La seconde explication, en revanche, a amené les équipes de l’établissement à conduire une réflexion. La culture de l’excellence rencontre ici ses limites, puisqu’on observe que, si les élèves entrant à Bellevue avec un niveau satisfaisant et des habitudes de travail conformes aux attentes réussissent très bien, il n’en va pas de même pour ceux dont les familles ont déjà été alertées par les enseignants du collège pour le manque d’investissement ou le niveau de connaissances trop faible de leurs enfants. Un effort particulier doit être fait pour mieux accompagner ces élèves, qui se révèlent être en difficultés dès les premières semaines de la classe de seconde : c’est ici que se situe la marge de progression de l’établissement.
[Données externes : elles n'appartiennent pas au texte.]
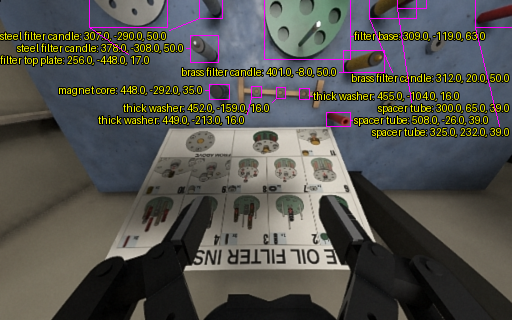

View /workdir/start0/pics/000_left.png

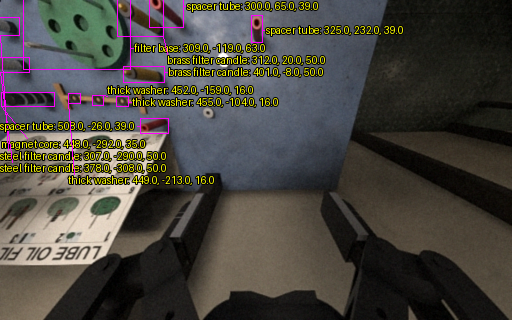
Pour ce faire, au-delà de la stratégie de rigueur et de stimulation mise en place au lycée ces dernières années : meilleur contrôle des absences et des retards par la vie scolaire, intensification de la mise en place de devoirs communs, les équipes s’investissent maintenant avec conviction dans la mise en place du tutorat.

 

L’objectif du lycée est donc que sa tradition d’excellence au bénéfice des bons élèves soit complétée par une stratégie d’accompagnement des élèves plus faibles.